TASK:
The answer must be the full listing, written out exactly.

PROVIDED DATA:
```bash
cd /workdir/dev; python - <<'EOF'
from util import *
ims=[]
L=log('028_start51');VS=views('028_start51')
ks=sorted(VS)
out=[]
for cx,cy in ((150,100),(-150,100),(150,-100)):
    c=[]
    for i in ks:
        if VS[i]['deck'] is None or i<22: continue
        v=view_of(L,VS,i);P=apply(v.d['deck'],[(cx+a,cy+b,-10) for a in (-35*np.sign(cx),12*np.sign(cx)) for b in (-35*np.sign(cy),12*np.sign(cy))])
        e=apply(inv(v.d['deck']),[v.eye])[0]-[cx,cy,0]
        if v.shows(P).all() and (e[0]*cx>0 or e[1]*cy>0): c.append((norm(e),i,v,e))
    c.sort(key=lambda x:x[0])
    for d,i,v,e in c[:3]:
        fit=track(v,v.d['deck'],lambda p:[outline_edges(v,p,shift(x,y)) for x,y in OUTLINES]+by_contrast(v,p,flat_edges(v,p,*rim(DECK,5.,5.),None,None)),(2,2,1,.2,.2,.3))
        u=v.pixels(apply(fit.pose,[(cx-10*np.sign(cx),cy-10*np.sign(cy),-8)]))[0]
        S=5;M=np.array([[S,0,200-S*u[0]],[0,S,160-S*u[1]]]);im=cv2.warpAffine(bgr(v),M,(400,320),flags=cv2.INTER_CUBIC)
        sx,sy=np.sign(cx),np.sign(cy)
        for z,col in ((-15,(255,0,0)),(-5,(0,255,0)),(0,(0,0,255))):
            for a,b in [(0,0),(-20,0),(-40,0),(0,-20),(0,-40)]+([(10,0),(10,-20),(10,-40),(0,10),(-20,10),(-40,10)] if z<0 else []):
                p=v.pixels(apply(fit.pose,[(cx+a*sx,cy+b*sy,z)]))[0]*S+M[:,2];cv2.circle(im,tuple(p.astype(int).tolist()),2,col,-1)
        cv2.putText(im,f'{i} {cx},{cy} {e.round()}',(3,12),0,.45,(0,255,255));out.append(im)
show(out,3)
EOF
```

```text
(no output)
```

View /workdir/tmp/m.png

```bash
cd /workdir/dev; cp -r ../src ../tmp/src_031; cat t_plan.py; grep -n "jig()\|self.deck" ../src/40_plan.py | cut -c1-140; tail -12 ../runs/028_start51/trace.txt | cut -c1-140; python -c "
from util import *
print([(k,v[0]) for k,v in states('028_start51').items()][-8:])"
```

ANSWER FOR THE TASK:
```bash
cd /workdir/dev; python - <<'EOF'
from util import *
ims=[]
L=log('028_start51');VS=views('028_start51')
ks=sorted(VS)
out=[]
for cx,cy in ((150,100),(-150,100),(150,-100)):
    c=[]
    for i in ks:
        if VS[i]['deck'] is None or i<22: continue
        v=view_of(L,VS,i);P=apply(v.d['deck'],[(cx+a,cy+b,-10) for a in (-35*np.sign(cx),12*np.sign(cx)) for b in (-35*np.sign(cy),12*np.sign(cy))])
        e=apply(inv(v.d['deck']),[v.eye])[0]-[cx,cy,0]
        if v.shows(P).all() and (e[0]*cx>0 or e[1]*cy>0): c.append((norm(e),i,v,e))
    c.sort(key=lambda x:x[0])
    for d,i,v,e in c[:3]:
        fit=track(v,v.d['deck'],lambda p:[outline_edges(v,p,shift(x,y)) for x,y in OUTLINES]+by_contrast(v,p,flat_edges(v,p,*rim(DECK,5.,5.),None,None)),(2,2,1,.2,.2,.3))
        u=v.pixels(apply(fit.pose,[(cx-10*np.sign(cx),cy-10*np.sign(cy),-8)]))[0]
        S=5;M=np.array([[S,0,200-S*u[0]],[0,S,160-S*u[1]]]);im=cv2.warpAffine(bgr(v),M,(400,320),flags=cv2.INTER_CUBIC)
        sx,sy=np.sign(cx),np.sign(cy)
        for z,col in ((-15,(255,0,0)),(-5,(0,255,0)),(0,(0,0,255))):
            for a,b in [(0,0),(-20,0),(-40,0),(0,-20),(0,-40)]+([(10,0),(10,-20),(10,-40),(0,10),(-20,10),(-40,10)] if z<0 else []):
                p=v.pixels(apply(fit.pose,[(cx+a*sx,cy+b*sy,z)]))[0]*S+M[:,2];cv2.circle(im,tuple(p.astype(int).tolist()),2,col,-1)
        cv2.putText(im,f'{i} {cx},{cy} {e.round()}',(3,12),0,.45,(0,255,255));out.append(im)
show(out,3)
EOF
```

```text
(no output)
```

View /workdir/tmp/m.png

```bash
cd /workdir/dev; cp -r ../src ../tmp/src_031; cat t_plan.py; grep -n "jig()\|self.deck" ../src/40_plan.py | cut -c1-140; tail -12 ../runs/028_start51/trace.txt | cut -c1-140; python -c "
from util import *
print([(k,v[0]) for k,v in states('028_start51').items()][-8:])"
```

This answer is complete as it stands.